И лексическое и грамматическое значение слов провождали и проводил складывается здесь из разных значений полисемичных глаголов. С одной стороны, в языке есть оппозиция провожать – проводить. В ней участвуют глаголы из таких сочетаний, как провожать/проводить кого-н. на вокзал, домой, в армию, на пенсию). При этом глагол проводить является глаголом совершенного вида. С другой стороны, глагол проводить в сочетаниях типа весело проводить время, проводить отпуск на юге, проводить жизнь в трудах является членом другой видовой пары: проводить – провести (проводить/провести отпуск на юге), и в этом случае глагол проводить – несовершенного вида. Можно было бы сказать, что это глагол двувидовой, но от других двувидовых глаголов (типа жениться, ликвидировать) он отличается тем, что лексические значения для совершенного и несовершенного вида оказываются разными.
Во фрагменте И состарившись жизнь провождали М. Степанова употребляет глагол провождали в синтаксической позиции глагола проводили несовершенного вида, а во фрагменте Тридцать лет проводил ставит глагол проводил совершенного вида на место глагола провел. При этом в обоих глаголах происходят семантические сдвиги: нормативное соответствие видов лексическим значениям позволяет понимать так: И состарившись жизнь провождали – ‘прощались с жизнью’; Тридцать лет проводил – ‘расстался с тридцатью годами жизни’. Кроме этого, в монологе водителя грузовика на первый план может выходить форма проводил в значении ‘прозанимался вождением’.
Наблюдения над текстами, содержащими столкновение форм совершенного и несовершенного вида, показывают, что некоторые авторы любят манипулировать псевдооппозициями и псевдокорреляциями – то подменяя лексическое значение одного из членов пары и обостряя противоречие между значениями полисемичных слов, то употребляя видовые формы в не предназначенных для них синтаксических позициях. Таким образом, тексты авторов, экспериментирующих с языком, выявляют и обостряют конфликты не только видо-временной системы, но и лексико-семантической.
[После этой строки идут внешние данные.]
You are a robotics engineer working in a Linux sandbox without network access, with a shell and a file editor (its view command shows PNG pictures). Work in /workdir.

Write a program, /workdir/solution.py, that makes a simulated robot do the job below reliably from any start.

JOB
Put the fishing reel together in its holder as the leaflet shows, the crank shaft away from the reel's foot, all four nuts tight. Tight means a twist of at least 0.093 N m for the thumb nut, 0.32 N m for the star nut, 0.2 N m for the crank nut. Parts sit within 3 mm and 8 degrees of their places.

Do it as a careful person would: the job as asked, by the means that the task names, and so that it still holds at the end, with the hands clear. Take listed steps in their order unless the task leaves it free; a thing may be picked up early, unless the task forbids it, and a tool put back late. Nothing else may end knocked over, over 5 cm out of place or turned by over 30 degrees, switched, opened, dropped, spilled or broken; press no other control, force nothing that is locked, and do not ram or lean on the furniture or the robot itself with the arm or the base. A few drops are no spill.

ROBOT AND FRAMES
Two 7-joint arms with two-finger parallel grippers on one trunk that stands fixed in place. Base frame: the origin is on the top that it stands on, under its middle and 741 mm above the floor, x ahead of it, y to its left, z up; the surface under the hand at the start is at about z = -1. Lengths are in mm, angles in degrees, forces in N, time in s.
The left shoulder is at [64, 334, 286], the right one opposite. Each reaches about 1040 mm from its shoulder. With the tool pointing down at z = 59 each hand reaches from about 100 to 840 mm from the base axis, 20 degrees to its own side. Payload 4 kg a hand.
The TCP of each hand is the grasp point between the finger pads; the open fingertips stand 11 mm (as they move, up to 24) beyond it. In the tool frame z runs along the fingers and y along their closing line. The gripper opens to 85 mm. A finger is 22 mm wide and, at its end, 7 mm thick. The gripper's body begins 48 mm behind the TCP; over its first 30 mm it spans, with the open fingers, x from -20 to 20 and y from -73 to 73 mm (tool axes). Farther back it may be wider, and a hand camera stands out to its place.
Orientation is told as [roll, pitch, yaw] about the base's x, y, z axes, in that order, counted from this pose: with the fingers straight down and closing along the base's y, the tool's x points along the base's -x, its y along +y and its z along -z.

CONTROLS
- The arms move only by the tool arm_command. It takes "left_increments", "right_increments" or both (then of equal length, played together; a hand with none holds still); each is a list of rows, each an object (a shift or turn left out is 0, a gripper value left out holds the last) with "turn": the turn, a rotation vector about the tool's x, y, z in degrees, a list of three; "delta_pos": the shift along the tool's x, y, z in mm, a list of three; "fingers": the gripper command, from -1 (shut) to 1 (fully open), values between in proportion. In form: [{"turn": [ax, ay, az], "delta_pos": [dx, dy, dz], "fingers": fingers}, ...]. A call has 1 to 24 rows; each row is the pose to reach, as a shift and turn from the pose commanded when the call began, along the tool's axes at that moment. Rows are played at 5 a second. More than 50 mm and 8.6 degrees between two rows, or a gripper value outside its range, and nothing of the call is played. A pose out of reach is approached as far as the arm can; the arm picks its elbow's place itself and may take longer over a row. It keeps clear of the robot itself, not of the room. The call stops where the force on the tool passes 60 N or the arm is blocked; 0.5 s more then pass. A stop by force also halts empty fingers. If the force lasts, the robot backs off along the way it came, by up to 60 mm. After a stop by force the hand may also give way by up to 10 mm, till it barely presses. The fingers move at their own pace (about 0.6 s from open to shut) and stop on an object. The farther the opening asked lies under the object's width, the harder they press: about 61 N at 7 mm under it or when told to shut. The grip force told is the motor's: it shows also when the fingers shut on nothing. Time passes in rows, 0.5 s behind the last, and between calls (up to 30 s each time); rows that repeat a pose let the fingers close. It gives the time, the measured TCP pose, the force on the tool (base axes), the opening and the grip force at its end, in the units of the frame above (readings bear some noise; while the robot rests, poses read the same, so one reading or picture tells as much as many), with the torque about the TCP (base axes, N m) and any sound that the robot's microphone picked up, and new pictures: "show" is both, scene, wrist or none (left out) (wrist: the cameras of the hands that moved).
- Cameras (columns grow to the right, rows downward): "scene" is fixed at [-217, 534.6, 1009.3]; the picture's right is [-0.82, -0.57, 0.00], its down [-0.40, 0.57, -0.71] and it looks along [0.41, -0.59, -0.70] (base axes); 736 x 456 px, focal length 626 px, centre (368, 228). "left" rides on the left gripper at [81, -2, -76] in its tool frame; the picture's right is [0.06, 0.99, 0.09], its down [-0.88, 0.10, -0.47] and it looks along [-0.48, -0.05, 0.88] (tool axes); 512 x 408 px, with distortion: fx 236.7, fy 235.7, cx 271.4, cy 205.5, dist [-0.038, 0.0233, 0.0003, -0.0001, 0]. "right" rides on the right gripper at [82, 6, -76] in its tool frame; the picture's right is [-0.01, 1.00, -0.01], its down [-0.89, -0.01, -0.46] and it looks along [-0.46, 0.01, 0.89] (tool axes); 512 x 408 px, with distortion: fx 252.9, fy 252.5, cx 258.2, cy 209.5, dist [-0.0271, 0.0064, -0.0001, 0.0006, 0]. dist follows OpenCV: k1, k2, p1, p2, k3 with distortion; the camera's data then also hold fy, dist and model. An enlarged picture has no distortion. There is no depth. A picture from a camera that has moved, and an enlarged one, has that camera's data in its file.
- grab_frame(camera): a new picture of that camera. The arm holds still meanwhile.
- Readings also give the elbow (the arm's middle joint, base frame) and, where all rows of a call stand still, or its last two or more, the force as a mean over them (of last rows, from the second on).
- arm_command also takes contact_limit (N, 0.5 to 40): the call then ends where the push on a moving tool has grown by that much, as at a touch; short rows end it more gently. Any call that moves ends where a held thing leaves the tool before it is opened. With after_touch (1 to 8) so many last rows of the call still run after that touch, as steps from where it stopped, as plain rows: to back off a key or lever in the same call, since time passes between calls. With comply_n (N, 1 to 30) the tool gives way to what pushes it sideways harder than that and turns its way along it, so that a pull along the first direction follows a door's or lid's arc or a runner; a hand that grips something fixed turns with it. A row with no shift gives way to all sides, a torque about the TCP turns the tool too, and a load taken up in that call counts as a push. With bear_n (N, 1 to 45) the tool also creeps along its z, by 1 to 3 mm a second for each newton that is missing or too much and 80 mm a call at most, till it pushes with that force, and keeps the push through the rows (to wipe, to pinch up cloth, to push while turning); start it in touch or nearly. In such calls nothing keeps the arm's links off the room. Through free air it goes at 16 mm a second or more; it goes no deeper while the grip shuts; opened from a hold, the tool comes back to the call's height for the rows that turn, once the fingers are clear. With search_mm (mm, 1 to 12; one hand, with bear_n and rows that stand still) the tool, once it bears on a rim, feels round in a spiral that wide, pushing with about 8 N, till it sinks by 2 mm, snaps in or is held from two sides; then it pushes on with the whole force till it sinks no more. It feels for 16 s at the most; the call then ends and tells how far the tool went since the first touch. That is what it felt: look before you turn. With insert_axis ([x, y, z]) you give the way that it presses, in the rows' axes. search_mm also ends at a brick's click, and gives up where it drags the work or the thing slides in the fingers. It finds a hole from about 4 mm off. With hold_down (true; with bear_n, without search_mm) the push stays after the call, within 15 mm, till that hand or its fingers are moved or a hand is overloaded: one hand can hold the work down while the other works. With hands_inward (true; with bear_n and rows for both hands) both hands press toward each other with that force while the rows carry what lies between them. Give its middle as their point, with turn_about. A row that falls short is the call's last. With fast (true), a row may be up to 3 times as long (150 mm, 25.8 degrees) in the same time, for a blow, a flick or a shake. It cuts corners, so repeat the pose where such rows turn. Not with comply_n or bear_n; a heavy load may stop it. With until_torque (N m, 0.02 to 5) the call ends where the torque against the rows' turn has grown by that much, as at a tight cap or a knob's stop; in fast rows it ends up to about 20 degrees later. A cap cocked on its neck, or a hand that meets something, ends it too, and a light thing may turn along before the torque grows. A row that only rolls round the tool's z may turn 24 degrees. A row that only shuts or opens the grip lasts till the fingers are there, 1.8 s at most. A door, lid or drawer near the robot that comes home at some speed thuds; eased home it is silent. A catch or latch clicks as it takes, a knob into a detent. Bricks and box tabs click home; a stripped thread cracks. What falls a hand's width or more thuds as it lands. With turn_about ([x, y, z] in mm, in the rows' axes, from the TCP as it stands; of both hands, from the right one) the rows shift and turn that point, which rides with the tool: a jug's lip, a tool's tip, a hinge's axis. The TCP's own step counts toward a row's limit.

Следующее стихотворение демонстрирует особый статус глагола быть по отношению к виду:
Ты говоришь, что день ещё придёт, —
и этот день, как сказано, приходит,
приходит и смеётся во весь рот:
Вот я пришёл – что хочешь, то и делай!
Ты говоришь: Да чтоб вам пусто всем! —
и всем на свете делается пусто,
ты говоришь: Не бить! – стенным часам,
и сутками часы не бьют и терпят.
А скажешь: Бить опять! – опять и бьют,
и музыку играют заводную,
потом ты просишь – и тебе дают,
потом стучишь – и открывают двери,
и в них маячит тёмный силуэт,
но не понять, кто там стоит в проёме, —
тогда ты говоришь: Да будет свет, —
и свет в ответ немедленно бывает.
Так тут ведётся испокон веков —
и всё равно, кто первый это начал,
но нам с тобою хватит облаков,
деревьев хватит и светил небесных.
Прикурим-ка от этой вот свечи
да посидим, не шевелясь, в потёмках…
а станешь говорить – и замолчи,
и пусть тут всё останется как было.
В первых двух строчках этого стихотворения имеется правильная системная видовая пара придет – приходит. Оказывается, что составить подобную пару с будущим временем глагола быть (будет – бывает) в рамках нормативного языка невозможно, и эта невозможность акцентируется наречием немедленно. Вообще запрета на сочетание слова немедленно с глаголами несовершенного вида нет: Когда командир приказывает, солдаты немедленно подчиняются; если мать зовет сына обедать, он немедленно приходит. Но это предложения с глаголами движения или другого активного действия. Глагол бывать к таким не относится, не является он и глаголом начинательного способа действия типа появиться, возникнуть, которые в нормативном языке заменили бы слово бывает после реплики да будет свет.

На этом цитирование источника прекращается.